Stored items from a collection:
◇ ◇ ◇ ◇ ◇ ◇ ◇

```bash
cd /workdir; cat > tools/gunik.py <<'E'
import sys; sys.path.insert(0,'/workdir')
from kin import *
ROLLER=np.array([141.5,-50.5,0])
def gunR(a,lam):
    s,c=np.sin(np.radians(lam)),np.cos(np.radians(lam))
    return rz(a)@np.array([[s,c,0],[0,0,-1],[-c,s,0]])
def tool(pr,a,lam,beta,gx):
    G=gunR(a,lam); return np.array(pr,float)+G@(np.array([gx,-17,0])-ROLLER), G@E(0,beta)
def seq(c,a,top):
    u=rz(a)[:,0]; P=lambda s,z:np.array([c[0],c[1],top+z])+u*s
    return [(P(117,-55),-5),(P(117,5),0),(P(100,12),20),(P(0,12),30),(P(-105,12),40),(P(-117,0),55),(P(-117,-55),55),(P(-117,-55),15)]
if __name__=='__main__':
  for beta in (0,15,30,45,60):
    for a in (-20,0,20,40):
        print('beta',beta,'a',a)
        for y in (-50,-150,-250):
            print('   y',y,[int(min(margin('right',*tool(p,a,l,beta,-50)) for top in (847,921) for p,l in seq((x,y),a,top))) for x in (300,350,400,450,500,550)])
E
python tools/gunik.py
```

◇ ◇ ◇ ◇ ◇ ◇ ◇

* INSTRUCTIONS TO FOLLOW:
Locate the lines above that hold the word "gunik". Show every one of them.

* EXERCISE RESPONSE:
cd /workdir; cat > tools/gunik.py <<'E'
python tools/gunik.py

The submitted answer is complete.